Socially Constructed Barriers to Innovation (SCBI) represent some of the most prolific, and yet theoretically resolvable, obstacles to corporate creativity. They represent the most prolific because they are so common and are yet simultaneously the most theoretically resolvable because their absence can be easily imagined. Reality reconciles this paradox in the realization of how fixed and often impermeable these constructs are.
Wikipedia defines Social Constructionism as follows:
“Social constructionism or the social construction of reality (also social concept) is a theory of knowledge in sociology and communication theory that examines the development of jointly constructed understandings of the world that form the basis for shared assumptions about reality.”
Social Constructivism is useful as a model because it helps corporations and teams to reevaluate existing practices in the pursuit of opportunities that will better serve stakeholders. The configuration of institutions, strategies, policy, benchmarks, and thus expectations are heavily influenced by social constructions that vary by corporate geography, industry, and mission.
Like the metaphorical elephant in the room, socially constructed barriers to innovation (SCBI) are resistant to corporate supported analysis, deconstruction, and replacement because they are often reinforced by the existing norms.
This list of reinforcing mechanisms (list) is not exhaustive. The route to reconcile othe limits these reinforcing mechanisms place on corporate innovation is determined by the role and purpose of each. Does the mechanism:
- Seek to maintain a ‘competitive advantage?
- Retain place in/share of the market?
- Secure self-sufficiency?
- Decrease the perception of risk?
- Maintain ‘current profit margins?’
- Deflect unwanted interventions or takeovers?
- Maintain the status quo?
This list of why innovation (and change) is resisted is not exhaustive but helps to highlight why change, and the competencies and processes that support innovation (SCBI) are often resisted. Untangling the justification for innovation among competing rationales requires more than just investment in ‘doing things better.’ It requires:
- Insight into the mechanisms that reinforce resistance to change
- Insight into the levers available to promote change and innovations
- The authority & skills to negotiate the corporate environment (of competing priorities and values)
- The buy-in and support of executive leadership
- The support and authority to change processes, clarify priorities, and allocate resources
This list of competencies needed to introduce change and support innovation is not exhaustive. The complex resources, supports, knowledge, skills, and abilities needed to overcome the often hidden barriers faced when introducing something new is often unavailable in the beginning.
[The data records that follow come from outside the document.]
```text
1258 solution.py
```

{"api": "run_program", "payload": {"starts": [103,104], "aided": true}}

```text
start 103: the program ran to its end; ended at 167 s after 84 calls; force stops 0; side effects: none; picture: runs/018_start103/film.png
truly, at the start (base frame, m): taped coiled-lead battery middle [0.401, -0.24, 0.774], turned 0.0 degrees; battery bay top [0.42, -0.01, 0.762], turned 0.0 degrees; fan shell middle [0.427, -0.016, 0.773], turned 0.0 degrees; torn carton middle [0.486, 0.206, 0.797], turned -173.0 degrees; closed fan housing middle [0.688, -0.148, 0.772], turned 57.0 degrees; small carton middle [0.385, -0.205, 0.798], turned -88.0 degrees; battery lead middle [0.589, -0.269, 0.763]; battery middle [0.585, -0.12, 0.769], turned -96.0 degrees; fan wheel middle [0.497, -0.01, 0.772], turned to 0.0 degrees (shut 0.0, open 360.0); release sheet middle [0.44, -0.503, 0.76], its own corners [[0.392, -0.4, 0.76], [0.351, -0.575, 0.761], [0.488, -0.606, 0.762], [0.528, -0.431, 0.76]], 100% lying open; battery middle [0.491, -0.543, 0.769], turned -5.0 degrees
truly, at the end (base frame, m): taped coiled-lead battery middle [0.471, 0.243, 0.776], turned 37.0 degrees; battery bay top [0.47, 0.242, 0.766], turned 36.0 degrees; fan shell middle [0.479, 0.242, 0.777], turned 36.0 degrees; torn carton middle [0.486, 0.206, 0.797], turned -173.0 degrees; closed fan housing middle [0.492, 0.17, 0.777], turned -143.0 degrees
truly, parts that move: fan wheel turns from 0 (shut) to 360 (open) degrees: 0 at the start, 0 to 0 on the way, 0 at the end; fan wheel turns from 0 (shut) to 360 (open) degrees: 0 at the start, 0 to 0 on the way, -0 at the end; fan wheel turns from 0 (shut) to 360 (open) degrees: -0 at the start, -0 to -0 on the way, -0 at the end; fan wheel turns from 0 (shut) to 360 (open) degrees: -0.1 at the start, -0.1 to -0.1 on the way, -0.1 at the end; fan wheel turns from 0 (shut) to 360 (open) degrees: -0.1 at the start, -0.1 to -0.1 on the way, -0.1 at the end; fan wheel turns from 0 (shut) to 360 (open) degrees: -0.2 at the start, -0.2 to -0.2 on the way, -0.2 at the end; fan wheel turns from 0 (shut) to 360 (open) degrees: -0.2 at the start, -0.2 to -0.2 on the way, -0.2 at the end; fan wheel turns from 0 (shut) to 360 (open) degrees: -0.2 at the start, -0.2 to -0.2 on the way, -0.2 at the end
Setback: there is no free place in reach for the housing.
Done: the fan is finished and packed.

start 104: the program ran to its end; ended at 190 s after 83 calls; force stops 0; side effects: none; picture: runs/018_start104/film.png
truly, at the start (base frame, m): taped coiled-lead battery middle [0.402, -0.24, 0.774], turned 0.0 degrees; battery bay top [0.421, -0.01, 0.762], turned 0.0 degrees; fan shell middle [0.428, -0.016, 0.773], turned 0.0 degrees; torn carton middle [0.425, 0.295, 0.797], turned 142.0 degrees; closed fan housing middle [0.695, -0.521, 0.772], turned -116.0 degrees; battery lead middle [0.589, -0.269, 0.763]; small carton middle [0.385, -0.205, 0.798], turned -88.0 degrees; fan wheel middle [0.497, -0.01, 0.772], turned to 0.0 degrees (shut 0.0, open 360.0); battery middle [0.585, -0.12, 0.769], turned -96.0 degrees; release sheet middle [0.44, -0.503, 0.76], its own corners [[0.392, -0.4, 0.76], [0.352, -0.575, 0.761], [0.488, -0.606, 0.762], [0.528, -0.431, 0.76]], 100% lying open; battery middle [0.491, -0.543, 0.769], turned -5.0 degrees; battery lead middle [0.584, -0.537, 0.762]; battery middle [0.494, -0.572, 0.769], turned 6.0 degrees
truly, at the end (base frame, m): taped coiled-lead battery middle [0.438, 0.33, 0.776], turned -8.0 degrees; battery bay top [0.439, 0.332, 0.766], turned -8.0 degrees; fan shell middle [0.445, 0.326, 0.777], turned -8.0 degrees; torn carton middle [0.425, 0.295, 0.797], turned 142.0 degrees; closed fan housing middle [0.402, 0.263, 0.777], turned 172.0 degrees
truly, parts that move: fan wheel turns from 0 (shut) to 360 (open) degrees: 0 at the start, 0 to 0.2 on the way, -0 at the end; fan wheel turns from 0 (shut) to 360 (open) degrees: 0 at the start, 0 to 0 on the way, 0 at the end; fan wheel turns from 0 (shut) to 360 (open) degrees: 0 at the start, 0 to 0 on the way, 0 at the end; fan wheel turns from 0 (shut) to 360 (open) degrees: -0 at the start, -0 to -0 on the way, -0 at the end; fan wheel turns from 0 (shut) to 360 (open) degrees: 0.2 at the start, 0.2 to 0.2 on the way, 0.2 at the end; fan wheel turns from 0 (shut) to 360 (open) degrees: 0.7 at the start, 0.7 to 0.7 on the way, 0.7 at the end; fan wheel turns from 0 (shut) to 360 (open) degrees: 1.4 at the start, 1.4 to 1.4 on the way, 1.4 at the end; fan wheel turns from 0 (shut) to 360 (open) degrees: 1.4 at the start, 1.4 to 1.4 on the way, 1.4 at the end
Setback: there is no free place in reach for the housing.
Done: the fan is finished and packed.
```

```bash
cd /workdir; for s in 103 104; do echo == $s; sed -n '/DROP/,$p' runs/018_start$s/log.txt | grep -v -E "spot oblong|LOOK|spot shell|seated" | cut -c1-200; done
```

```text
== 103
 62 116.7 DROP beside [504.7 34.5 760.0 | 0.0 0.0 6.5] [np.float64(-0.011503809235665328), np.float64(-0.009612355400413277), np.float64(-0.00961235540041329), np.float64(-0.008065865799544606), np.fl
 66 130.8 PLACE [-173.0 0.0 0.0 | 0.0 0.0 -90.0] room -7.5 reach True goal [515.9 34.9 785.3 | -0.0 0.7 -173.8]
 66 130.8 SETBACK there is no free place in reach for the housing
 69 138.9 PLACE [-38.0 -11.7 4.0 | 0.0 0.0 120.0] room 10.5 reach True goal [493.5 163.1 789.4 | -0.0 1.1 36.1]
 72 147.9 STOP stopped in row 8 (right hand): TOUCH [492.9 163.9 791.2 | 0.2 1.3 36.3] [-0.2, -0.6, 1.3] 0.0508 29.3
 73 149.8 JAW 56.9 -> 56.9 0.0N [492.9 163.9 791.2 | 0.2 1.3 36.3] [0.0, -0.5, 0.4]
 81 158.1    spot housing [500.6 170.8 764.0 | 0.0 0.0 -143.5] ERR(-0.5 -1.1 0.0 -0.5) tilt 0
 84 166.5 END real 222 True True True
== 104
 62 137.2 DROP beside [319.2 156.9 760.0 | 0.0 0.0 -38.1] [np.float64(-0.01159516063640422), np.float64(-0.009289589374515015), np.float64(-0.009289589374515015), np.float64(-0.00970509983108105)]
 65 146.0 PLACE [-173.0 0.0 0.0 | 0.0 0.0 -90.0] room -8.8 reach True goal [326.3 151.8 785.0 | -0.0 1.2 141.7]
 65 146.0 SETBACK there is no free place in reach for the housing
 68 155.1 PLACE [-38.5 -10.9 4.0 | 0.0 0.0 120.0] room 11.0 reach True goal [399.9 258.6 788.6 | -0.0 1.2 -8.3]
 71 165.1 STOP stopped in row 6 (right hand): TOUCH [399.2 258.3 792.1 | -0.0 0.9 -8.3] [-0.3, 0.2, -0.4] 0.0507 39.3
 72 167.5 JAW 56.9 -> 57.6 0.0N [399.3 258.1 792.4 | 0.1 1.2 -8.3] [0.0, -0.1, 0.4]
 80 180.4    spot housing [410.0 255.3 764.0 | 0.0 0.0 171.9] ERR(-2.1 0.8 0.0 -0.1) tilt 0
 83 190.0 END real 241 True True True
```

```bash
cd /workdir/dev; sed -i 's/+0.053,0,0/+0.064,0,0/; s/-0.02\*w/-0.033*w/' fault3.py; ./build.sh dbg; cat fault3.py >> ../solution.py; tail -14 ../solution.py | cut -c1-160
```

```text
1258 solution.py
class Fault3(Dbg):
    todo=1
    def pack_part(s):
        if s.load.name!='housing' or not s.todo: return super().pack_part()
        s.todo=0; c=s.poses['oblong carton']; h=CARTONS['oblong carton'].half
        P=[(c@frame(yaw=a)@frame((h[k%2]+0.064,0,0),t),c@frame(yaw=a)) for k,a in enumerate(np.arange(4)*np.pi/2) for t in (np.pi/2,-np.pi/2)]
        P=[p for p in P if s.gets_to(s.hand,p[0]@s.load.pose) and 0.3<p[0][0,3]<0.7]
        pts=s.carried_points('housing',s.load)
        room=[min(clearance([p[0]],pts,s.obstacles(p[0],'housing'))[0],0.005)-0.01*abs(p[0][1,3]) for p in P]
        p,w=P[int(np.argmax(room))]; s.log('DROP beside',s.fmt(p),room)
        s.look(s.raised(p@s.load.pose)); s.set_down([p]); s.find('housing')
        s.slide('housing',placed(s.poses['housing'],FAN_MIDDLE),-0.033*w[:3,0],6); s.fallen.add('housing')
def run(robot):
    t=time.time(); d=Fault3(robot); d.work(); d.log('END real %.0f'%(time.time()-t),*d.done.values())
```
It needs to be secured through networking, relationship and capacity building efforts, training and coaching, and identification of the corporate pain points.
- Drop in revenue
- Difficulty retaining talent
- Error rates
- Drop in quality
- Drop in productivity
- Change in leadership
- Regulatory changes
- Loss of corporate knowledge
- Poor technology to problem fit
Once the corporate pain points are identified the purpose for introduction the change, and thus solution to the pain point, is more easily recognized. Support for the change then flows more easily.